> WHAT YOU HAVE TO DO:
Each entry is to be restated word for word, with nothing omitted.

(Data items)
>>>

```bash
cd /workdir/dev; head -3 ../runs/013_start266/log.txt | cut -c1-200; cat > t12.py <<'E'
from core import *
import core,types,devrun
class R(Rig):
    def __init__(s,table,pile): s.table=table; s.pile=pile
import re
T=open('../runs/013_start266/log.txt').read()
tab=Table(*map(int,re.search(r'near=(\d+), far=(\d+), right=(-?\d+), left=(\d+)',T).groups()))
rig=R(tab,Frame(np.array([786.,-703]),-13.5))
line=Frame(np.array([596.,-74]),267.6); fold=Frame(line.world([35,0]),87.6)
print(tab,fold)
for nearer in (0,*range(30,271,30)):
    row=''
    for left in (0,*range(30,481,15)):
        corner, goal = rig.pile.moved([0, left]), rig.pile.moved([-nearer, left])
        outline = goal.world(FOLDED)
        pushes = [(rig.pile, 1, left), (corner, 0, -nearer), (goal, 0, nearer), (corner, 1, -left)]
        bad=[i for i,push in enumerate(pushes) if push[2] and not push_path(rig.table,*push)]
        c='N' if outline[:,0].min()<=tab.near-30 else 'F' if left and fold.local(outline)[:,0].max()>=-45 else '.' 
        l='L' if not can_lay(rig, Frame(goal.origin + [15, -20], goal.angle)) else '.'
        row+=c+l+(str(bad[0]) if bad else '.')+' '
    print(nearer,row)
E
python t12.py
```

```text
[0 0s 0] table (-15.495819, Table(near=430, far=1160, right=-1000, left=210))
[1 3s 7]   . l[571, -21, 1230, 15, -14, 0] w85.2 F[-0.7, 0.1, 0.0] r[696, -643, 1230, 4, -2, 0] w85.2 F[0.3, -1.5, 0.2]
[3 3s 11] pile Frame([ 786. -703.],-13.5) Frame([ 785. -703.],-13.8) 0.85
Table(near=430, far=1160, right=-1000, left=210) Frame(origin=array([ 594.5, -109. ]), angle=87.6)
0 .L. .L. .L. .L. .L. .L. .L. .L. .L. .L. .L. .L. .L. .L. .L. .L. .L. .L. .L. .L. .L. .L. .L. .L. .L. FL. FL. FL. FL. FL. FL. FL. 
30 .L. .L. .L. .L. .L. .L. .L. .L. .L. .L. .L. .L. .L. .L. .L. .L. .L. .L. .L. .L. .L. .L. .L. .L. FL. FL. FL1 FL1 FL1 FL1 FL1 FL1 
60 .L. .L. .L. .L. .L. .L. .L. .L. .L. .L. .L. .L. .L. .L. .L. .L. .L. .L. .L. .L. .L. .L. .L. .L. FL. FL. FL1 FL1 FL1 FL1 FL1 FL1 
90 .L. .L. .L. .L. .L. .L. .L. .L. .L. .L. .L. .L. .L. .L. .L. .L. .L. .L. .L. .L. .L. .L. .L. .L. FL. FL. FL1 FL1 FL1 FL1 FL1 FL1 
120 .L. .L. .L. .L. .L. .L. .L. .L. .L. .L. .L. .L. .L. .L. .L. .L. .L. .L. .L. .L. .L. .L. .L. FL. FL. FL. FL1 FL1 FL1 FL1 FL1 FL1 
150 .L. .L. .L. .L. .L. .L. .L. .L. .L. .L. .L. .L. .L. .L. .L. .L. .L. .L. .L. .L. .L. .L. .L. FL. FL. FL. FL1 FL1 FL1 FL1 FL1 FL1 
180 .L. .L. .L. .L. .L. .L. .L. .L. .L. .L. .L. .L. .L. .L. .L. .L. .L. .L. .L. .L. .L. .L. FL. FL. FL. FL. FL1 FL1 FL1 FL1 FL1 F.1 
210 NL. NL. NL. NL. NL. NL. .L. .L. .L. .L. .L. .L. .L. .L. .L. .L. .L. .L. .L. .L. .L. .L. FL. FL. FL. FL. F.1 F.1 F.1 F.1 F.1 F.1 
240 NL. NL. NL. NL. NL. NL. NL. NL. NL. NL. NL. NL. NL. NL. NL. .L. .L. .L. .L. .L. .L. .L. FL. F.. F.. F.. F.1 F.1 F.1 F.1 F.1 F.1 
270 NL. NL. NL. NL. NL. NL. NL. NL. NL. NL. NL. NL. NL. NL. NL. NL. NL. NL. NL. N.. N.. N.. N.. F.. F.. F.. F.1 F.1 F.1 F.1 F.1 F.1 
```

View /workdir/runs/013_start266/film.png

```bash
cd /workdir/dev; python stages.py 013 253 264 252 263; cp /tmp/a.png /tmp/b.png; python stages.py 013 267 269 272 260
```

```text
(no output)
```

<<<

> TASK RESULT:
```bash
cd /workdir/dev; head -3 ../runs/013_start266/log.txt | cut -c1-200; cat > t12.py <<'E'
from core import *
import core,types,devrun
class R(Rig):
    def __init__(s,table,pile): s.table=table; s.pile=pile
import re
T=open('../runs/013_start266/log.txt').read()
tab=Table(*map(int,re.search(r'near=(\d+), far=(\d+), right=(-?\d+), left=(\d+)',T).groups()))
rig=R(tab,Frame(np.array([786.,-703]),-13.5))
line=Frame(np.array([596.,-74]),267.6); fold=Frame(line.world([35,0]),87.6)
print(tab,fold)
for nearer in (0,*range(30,271,30)):
    row=''
    for left in (0,*range(30,481,15)):
        corner, goal = rig.pile.moved([0, left]), rig.pile.moved([-nearer, left])
        outline = goal.world(FOLDED)
        pushes = [(rig.pile, 1, left), (corner, 0, -nearer), (goal, 0, nearer), (corner, 1, -left)]
        bad=[i for i,push in enumerate(pushes) if push[2] and not push_path(rig.table,*push)]
        c='N' if outline[:,0].min()<=tab.near-30 else 'F' if left and fold.local(outline)[:,0].max()>=-45 else '.' 
        l='L' if not can_lay(rig, Frame(goal.origin + [15, -20], goal.angle)) else '.'
        row+=c+l+(str(bad[0]) if bad else '.')+' '
    print(nearer,row)
E
python t12.py
```

```text
[0 0s 0] table (-15.495819, Table(near=430, far=1160, right=-1000, left=210))
[1 3s 7]   . l[571, -21, 1230, 15, -14, 0] w85.2 F[-0.7, 0.1, 0.0] r[696, -643, 1230, 4, -2, 0] w85.2 F[0.3, -1.5, 0.2]
[3 3s 11] pile Frame([ 786. -703.],-13.5) Frame([ 785. -703.],-13.8) 0.85
Table(near=430, far=1160, right=-1000, left=210) Frame(origin=array([ 594.5, -109. ]), angle=87.6)
0 .L. .L. .L. .L. .L. .L. .L. .L. .L. .L. .L. .L. .L. .L. .L. .L. .L. .L. .L. .L. .L. .L. .L. .L. .L. FL. FL. FL. FL. FL. FL. FL. 
30 .L. .L. .L. .L. .L. .L. .L. .L. .L. .L. .L. .L. .L. .L. .L. .L. .L. .L. .L. .L. .L. .L. .L. .L. FL. FL. FL1 FL1 FL1 FL1 FL1 FL1 
60 .L. .L. .L. .L. .L. .L. .L. .L. .L. .L. .L. .L. .L. .L. .L. .L. .L. .L. .L. .L. .L. .L. .L. .L. FL. FL. FL1 FL1 FL1 FL1 FL1 FL1 
90 .L. .L. .L. .L. .L. .L. .L. .L. .L. .L. .L. .L. .L. .L. .L. .L. .L. .L. .L. .L. .L. .L. .L. .L. FL. FL. FL1 FL1 FL1 FL1 FL1 FL1 
120 .L. .L. .L. .L. .L. .L. .L. .L. .L. .L. .L. .L. .L. .L. .L. .L. .L. .L. .L. .L. .L. .L. .L. FL. FL. FL. FL1 FL1 FL1 FL1 FL1 FL1 
150 .L. .L. .L. .L. .L. .L. .L. .L. .L. .L. .L. .L. .L. .L. .L. .L. .L. .L. .L. .L. .L. .L. .L. FL. FL. FL. FL1 FL1 FL1 FL1 FL1 FL1 
180 .L. .L. .L. .L. .L. .L. .L. .L. .L. .L. .L. .L. .L. .L. .L. .L. .L. .L. .L. .L. .L. .L. FL. FL. FL. FL. FL1 FL1 FL1 FL1 FL1 F.1 
210 NL. NL. NL. NL. NL. NL. .L. .L. .L. .L. .L. .L. .L. .L. .L. .L. .L. .L. .L. .L. .L. .L. FL. FL. FL. FL. F.1 F.1 F.1 F.1 F.1 F.1 
240 NL. NL. NL. NL. NL. NL. NL. NL. NL. NL. NL. NL. NL. NL. NL. .L. .L. .L. .L. .L. .L. .L. FL. F.. F.. F.. F.1 F.1 F.1 F.1 F.1 F.1 
270 NL. NL. NL. NL. NL. NL. NL. NL. NL. NL. NL. NL. NL. NL. NL. NL. NL. NL. NL. N.. N.. N.. N.. F.. F.. F.. F.1 F.1 F.1 F.1 F.1 F.1 
```

View /workdir/runs/013_start266/film.png

```bash
cd /workdir/dev; python stages.py 013 253 264 252 263; cp /tmp/a.png /tmp/b.png; python stages.py 013 267 269 272 260
```

```text
(no output)
```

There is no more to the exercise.